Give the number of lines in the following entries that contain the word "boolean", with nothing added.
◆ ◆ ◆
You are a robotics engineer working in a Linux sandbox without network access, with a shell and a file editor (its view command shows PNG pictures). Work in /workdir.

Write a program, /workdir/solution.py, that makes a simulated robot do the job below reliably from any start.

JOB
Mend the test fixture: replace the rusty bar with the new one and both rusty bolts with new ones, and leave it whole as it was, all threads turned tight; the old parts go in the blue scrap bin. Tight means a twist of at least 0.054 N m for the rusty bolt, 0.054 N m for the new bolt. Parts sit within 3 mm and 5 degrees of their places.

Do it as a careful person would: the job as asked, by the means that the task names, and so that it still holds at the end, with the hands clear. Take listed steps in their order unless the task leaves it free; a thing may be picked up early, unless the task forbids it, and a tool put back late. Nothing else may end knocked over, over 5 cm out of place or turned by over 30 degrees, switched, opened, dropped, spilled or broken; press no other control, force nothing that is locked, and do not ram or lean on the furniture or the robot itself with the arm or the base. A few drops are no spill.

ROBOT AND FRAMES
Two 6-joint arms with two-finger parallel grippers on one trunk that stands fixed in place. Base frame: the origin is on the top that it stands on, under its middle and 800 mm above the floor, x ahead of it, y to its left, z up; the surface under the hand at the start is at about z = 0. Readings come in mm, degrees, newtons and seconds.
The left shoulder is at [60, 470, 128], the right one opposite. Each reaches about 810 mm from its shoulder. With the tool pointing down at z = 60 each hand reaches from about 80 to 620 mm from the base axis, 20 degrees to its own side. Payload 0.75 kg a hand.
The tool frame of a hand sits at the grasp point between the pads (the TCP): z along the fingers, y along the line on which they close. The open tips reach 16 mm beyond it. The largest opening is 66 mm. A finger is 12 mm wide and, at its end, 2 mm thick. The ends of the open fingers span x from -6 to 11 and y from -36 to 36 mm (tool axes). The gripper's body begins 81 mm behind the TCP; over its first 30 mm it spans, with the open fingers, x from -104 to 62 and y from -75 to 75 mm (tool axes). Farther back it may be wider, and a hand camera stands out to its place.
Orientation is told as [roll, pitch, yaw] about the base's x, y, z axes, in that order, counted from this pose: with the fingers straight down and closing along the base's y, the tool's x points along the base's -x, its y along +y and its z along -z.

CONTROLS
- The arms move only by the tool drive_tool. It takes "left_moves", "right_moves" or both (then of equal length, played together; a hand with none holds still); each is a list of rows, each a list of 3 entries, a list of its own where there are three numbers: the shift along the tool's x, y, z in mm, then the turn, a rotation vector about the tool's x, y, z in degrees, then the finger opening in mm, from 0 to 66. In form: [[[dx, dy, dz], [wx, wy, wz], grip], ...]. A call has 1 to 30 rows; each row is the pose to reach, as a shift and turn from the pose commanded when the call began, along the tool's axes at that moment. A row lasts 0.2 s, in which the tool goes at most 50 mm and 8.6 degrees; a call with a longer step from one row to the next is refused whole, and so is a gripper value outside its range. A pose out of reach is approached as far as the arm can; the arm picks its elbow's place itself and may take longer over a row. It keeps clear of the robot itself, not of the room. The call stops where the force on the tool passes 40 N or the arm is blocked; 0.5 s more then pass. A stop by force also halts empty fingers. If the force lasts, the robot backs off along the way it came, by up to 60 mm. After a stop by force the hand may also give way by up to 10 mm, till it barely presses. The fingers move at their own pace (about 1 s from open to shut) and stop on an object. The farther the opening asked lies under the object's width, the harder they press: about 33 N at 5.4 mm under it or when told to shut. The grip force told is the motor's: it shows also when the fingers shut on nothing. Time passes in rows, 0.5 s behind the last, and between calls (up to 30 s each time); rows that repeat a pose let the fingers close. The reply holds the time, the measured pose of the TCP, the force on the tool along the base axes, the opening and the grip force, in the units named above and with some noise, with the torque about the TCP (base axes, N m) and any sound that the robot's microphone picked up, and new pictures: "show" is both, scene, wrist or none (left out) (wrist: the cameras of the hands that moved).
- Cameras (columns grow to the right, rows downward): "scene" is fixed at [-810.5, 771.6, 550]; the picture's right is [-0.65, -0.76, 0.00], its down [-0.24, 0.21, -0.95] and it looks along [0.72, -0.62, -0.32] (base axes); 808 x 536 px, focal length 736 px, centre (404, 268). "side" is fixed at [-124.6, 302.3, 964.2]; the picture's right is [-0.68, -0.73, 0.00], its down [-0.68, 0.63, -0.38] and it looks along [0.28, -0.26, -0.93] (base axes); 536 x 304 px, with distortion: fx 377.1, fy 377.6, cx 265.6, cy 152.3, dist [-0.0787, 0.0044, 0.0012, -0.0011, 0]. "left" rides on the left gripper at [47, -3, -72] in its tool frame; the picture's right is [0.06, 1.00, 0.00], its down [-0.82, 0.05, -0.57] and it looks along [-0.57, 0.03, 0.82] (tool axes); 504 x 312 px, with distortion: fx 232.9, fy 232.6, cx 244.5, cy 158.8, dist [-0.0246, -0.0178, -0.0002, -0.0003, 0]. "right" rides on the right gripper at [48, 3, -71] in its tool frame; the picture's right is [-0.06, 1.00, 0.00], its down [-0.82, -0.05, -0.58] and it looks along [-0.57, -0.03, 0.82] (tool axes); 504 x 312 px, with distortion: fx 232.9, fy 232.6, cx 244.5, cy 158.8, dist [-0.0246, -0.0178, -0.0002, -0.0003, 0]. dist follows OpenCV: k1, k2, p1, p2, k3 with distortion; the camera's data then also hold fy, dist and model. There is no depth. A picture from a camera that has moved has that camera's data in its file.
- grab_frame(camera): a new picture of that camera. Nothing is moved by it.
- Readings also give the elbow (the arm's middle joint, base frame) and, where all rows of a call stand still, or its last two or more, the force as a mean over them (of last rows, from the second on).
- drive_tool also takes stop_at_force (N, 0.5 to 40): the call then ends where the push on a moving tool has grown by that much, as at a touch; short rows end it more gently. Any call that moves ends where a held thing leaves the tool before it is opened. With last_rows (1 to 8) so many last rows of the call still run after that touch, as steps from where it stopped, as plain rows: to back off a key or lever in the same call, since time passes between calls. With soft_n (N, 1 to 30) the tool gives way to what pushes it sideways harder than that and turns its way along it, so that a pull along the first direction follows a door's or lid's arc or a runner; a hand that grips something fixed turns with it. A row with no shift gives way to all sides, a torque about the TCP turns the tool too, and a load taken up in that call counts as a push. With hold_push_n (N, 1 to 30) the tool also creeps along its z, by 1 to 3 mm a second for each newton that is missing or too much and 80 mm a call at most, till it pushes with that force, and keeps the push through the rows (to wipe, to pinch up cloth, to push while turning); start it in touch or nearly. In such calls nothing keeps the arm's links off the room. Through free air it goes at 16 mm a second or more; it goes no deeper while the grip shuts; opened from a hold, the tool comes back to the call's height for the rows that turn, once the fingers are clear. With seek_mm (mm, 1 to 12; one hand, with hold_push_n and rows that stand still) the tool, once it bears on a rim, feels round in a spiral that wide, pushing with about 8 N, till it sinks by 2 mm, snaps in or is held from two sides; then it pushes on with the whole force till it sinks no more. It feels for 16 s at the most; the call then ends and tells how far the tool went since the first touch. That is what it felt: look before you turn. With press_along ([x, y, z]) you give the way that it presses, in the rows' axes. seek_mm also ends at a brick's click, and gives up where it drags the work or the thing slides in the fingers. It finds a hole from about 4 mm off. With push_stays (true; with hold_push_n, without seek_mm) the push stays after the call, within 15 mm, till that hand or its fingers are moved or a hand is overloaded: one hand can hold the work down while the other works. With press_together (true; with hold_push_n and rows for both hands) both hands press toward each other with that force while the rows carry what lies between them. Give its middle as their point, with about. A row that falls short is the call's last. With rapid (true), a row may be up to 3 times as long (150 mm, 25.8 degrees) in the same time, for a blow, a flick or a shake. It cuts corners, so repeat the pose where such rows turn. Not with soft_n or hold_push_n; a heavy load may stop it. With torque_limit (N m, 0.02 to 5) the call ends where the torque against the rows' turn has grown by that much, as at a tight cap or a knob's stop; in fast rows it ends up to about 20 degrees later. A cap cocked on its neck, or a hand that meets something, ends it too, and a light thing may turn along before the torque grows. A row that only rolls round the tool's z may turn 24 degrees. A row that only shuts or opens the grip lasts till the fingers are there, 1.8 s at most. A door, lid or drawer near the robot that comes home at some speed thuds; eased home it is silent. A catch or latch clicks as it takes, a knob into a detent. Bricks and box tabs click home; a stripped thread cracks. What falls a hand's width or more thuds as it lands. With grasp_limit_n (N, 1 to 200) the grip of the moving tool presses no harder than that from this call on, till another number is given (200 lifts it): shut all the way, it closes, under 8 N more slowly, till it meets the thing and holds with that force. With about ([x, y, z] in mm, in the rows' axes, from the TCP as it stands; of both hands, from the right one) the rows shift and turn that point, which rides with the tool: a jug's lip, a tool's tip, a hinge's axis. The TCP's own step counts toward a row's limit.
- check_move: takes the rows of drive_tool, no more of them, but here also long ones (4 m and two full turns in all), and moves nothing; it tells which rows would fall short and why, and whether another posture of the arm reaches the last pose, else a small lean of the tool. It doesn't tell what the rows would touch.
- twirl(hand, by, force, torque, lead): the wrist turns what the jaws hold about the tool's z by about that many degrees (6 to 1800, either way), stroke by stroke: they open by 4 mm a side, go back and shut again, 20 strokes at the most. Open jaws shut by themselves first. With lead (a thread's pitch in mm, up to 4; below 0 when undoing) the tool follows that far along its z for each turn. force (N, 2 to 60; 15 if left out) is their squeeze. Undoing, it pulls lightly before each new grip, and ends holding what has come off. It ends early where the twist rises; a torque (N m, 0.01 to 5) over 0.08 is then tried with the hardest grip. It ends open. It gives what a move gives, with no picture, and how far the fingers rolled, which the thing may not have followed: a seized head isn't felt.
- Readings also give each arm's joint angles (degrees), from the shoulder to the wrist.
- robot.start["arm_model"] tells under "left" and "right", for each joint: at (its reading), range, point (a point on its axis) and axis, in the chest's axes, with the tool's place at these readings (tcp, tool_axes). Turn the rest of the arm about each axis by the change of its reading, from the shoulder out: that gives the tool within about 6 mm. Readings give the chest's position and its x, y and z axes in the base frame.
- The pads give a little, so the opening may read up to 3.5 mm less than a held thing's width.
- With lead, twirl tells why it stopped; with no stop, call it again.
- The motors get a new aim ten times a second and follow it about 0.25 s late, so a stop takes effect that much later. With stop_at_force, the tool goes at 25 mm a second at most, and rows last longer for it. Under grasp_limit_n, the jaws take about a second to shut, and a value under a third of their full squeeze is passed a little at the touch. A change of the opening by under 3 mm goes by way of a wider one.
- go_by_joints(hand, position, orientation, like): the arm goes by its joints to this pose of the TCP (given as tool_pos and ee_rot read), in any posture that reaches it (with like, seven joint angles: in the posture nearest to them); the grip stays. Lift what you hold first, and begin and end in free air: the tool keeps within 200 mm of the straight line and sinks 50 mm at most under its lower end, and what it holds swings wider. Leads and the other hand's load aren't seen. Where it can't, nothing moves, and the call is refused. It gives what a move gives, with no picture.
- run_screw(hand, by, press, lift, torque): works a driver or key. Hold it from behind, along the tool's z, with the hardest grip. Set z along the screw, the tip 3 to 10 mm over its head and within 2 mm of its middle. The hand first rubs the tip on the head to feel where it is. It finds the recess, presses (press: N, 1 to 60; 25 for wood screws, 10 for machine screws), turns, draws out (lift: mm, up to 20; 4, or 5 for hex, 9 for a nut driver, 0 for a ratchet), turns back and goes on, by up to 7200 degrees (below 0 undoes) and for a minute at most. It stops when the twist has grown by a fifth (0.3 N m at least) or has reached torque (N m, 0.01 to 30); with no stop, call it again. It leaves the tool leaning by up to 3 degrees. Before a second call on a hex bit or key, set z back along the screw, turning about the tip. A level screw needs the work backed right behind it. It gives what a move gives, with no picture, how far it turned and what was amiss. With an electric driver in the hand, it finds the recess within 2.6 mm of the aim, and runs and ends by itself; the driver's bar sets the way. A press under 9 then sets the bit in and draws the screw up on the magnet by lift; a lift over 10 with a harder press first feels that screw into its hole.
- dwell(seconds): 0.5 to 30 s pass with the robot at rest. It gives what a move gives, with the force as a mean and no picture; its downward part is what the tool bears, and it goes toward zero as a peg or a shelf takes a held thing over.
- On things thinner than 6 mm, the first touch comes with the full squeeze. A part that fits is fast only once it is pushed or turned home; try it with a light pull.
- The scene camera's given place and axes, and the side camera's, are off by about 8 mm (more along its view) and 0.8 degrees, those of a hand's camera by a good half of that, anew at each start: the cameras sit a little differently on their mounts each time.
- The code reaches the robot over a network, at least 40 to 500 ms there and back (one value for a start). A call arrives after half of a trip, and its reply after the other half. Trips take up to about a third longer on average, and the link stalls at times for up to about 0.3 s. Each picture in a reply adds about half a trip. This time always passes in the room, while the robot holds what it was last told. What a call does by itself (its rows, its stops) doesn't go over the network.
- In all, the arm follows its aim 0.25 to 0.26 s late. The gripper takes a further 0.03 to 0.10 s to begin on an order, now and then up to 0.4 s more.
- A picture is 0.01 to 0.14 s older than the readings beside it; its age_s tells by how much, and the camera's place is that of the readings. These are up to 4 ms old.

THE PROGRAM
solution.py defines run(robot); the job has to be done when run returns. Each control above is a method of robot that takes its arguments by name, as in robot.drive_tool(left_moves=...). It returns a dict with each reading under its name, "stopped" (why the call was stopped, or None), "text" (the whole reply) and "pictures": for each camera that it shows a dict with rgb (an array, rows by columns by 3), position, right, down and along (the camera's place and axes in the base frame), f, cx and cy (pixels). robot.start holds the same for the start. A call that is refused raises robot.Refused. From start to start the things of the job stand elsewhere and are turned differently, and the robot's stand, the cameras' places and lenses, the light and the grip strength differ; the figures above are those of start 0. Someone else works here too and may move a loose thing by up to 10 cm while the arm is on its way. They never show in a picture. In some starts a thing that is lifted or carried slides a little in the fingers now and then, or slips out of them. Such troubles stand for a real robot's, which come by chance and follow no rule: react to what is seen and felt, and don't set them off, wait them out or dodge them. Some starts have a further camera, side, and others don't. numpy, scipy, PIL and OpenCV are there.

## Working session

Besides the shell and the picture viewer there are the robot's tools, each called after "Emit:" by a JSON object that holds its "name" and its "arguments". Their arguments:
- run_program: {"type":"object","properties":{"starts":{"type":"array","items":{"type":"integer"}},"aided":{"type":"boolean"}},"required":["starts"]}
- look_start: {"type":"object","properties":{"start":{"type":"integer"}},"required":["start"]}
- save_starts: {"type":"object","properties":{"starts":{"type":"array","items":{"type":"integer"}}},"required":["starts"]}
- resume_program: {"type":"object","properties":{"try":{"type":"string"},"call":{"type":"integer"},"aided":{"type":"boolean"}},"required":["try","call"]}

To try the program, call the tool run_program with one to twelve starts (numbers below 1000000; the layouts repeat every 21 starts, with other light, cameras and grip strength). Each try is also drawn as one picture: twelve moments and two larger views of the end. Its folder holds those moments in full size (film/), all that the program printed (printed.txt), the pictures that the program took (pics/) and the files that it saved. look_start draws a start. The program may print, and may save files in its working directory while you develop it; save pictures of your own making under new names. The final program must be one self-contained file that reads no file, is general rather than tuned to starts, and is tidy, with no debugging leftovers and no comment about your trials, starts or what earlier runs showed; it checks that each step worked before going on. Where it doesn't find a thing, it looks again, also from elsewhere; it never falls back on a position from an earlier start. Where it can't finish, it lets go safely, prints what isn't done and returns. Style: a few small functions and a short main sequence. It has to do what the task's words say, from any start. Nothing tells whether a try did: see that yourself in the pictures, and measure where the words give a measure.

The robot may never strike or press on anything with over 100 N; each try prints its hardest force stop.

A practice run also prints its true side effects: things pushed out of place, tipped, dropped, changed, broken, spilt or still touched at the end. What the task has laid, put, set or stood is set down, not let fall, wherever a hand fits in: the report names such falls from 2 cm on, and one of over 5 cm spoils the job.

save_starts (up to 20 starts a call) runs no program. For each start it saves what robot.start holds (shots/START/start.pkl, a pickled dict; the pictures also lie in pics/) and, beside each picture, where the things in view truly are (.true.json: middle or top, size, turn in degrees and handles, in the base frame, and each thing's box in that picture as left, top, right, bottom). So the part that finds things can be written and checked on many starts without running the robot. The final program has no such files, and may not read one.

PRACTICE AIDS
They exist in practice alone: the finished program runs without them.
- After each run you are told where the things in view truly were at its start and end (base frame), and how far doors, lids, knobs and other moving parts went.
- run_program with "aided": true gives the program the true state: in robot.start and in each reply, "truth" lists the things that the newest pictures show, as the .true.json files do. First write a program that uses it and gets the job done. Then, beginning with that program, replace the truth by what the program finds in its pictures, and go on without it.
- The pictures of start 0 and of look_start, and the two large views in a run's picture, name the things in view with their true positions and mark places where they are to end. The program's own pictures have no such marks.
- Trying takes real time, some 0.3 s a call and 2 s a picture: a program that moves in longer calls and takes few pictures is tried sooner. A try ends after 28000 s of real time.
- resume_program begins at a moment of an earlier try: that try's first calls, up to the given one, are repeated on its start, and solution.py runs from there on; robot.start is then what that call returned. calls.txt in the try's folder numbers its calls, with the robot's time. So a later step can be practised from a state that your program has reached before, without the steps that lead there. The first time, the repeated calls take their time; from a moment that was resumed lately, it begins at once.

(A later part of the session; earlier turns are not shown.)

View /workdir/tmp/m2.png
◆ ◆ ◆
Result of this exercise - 2